Cyanobacteria are prokaryotic, autotrophic organisms which, developing in mass, create water blooms. Increasing temperature due to global warming and anthropogenic eutrophication are factors considered to promote the proliferation of harmful algal blooms (HABs). A potentially hazardous consequence of cyanobacterial blooms is the production of toxins.
There are several types of cyanotoxins but the most common are microcystins. They are produced by various species of cyanobacteria e.g. species from genus: Anabaena, Microcystis, and Planktothrix. Microcystins are endotoxins, produced in cells and released into water during the cells lysing. In water, toxins may remain for up to 3 weeks causing harm even after the cyanobacteria are gone. Microcystins damage living organisms by altering cell metabolism, which finally leads to necrosis or apoptosis of cells. They are hepatotoxins, affecting cells of the liver. They may also affect membranes of cells that have packing defects.
The further consequences of cyanobacterial blooms are hypoxia, decreased biodiversity, and disrupted food webs. The trophic interactions may be changed through several mechanisms but the first one is that cyanobacteria are a poor food source due to their large size, low digestibility and lack of long-chain polyunsaturated fatty acids (PUFAs). However, some species of zooplankton may graze cyanobacteria, even those which produce toxins. This way cyanotoxins are transferred through the food chain beginning from protozooplankton and metazooplankton, which are primary consumers. They might be transferred to higher trophic levels as particles bound outside cells of zooplankton, as well. There are little studies how proto- and metazooplankton species respond to toxins dissolved in the water.
Increasing alteration and creation of artificial water bodies will fasten proliferation of HAB’s. Therefore, the presence of microcystins dissolved into waters in high concentration is expected in the long term. In general, we hypothesized that in artificial or altered water bodies in a temperate zone, in which natural cycles are disrupted, the effect of dissolved microcystins on plankton assemblages will be more pronounced.

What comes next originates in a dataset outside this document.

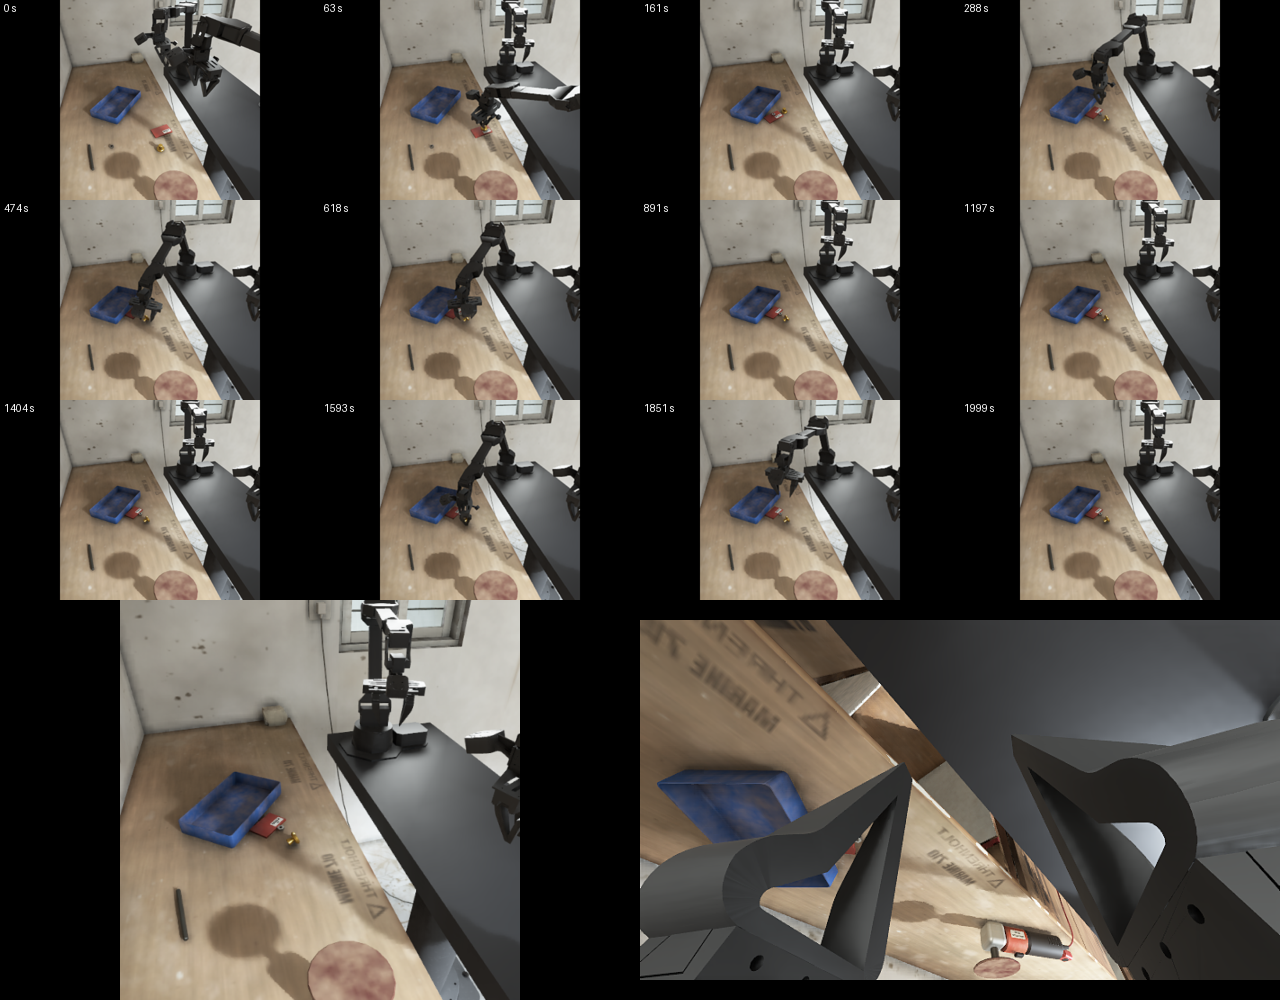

Our studies are focused on the most threatened water ecosystems, which are small reservoirs (e.g. oxbow lakes, ponds). Small water bodies are biodiversity hotspots and diversify the landscape. We studied cyanobacterial blooms, toxins dissolved in the water and plankton communities in two small oxbow lakes of Vistula River (the largest River in Poland) functioning in natural cycles, and two artificial ponds with long-lasting cyanobacterial blooms.
The biomass of species which produce microcystins (Microcystis spp.) was higher in natural water bodies but in accordance with our prediction. There was a significantly higher concentration of microcystins dissolved in the water from in artificial ponds. Also the length of remaining microcystins dissolved in the water was longer in the artificial ponds. The concentration of microcystins was associated with the parameters of the zooplankton assemblages (richness, density, and biomass), both of, protozooplankton (Ciliata) and metazooplankton (Rotifera, Copepoda, Cladocera).
Richness, density, and biomass of ciliates were higher in natural water bodies with a lower concentration of microcystins, which were dissolved in water for a shorter time. Similar but not the same was found for metazooplankton: richness and density were higher in natural water bodies but biomass was higher in artificial ones, with a higher concentration of dissolved microcystins. This high biomass was due to the presence of Cladocera (Daphnia spp.). This finding is not clear because many studies showed a decrease of Daphnia species during cyanobacterial blooms. However, recent reports suggest that decrease of Daphnia population is not necessary because of cyanotoxin production. In addition, short-term exposure to toxic cyanobacteria can improve the fitness of Daphnia spp. This ability might be also transferred to offspring.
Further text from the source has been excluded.